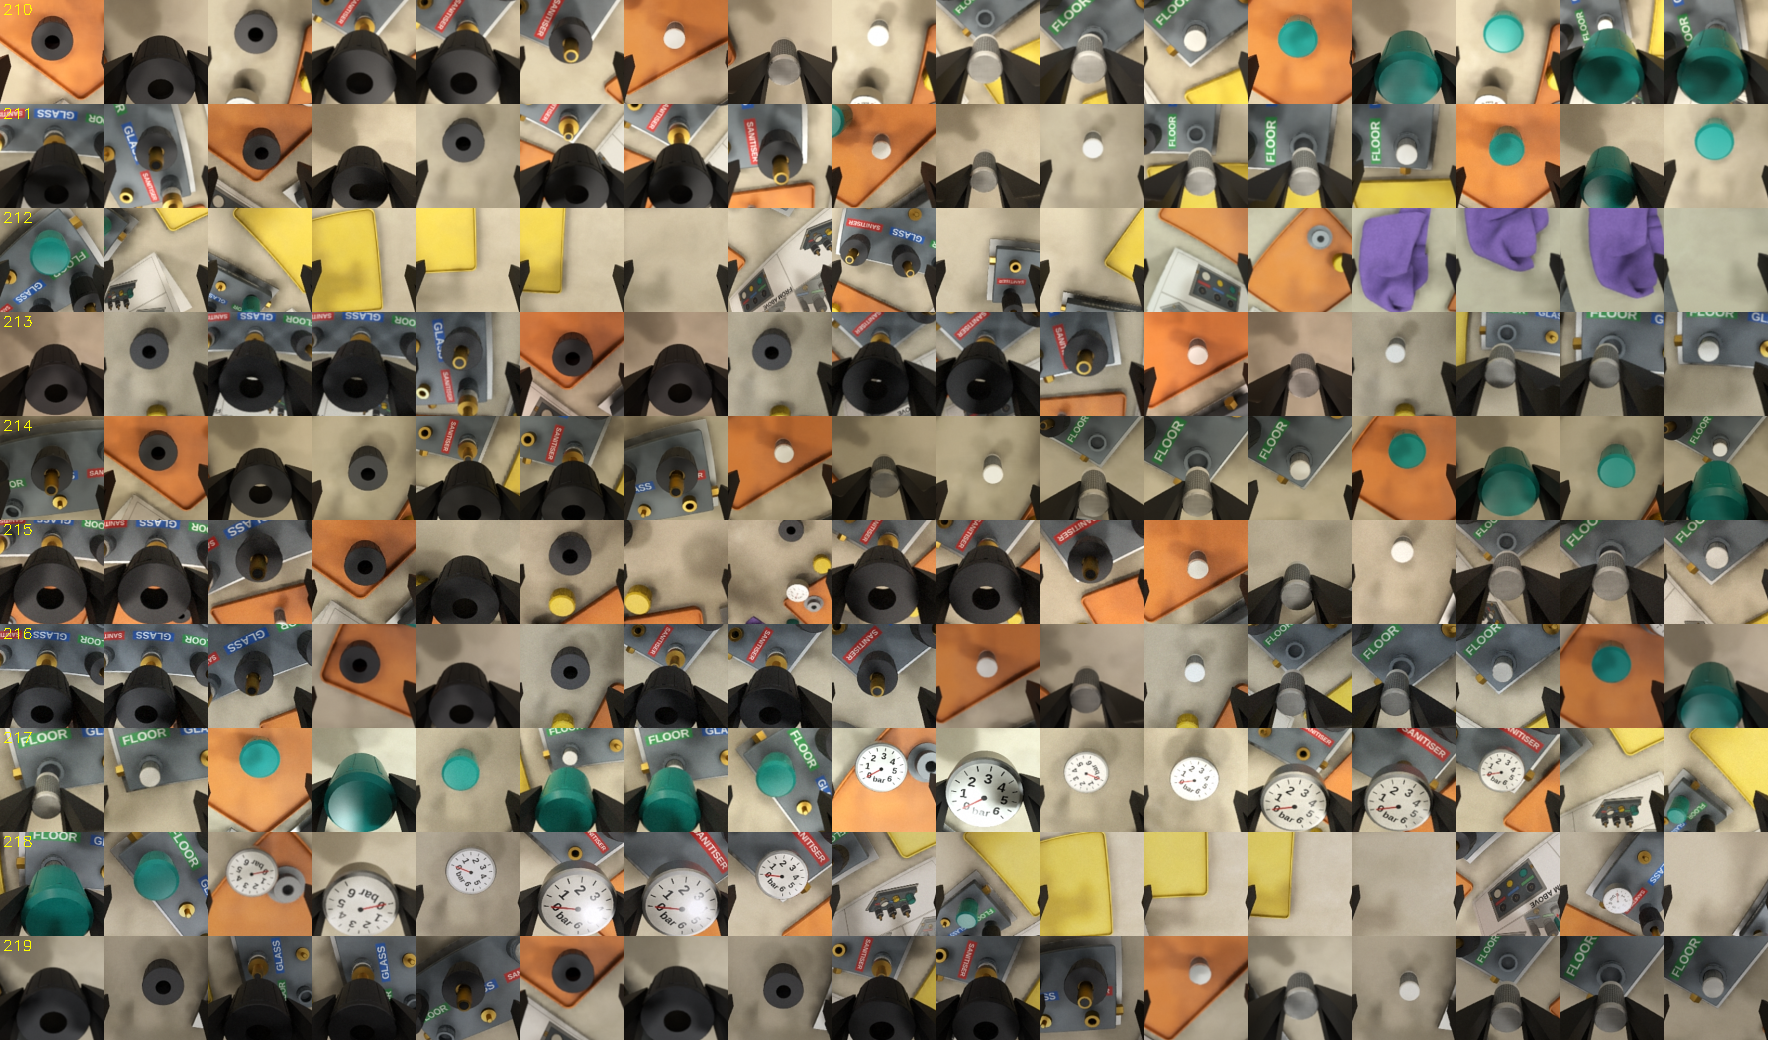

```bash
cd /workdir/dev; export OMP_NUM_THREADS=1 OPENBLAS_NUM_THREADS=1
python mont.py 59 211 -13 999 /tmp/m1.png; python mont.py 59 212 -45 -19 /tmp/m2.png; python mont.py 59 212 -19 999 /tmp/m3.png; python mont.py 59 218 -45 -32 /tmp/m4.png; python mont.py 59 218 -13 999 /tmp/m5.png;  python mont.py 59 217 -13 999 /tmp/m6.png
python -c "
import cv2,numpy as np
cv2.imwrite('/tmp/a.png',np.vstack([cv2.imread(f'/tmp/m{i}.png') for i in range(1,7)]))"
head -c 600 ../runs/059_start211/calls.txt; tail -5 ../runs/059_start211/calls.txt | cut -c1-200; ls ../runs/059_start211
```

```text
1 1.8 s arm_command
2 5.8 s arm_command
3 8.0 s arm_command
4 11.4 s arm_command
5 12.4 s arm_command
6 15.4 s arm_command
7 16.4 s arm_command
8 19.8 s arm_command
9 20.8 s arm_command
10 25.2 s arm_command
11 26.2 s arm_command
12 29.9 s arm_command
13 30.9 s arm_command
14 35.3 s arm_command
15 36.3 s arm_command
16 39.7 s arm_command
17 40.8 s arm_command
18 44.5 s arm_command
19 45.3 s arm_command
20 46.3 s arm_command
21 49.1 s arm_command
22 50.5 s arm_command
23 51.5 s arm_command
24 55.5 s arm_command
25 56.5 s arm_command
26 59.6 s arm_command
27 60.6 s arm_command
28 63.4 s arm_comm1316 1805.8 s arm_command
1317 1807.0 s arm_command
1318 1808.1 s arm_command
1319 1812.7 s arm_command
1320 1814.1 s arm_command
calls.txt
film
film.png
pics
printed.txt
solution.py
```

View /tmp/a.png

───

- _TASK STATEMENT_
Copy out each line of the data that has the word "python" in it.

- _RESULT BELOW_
python mont.py 59 211 -13 999 /tmp/m1.png; python mont.py 59 212 -45 -19 /tmp/m2.png; python mont.py 59 212 -19 999 /tmp/m3.png; python mont.py 59 218 -45 -32 /tmp/m4.png; python mont.py 59 218 -13 999 /tmp/m5.png;  python mont.py 59 217 -13 999 /tmp/m6.png
python -c "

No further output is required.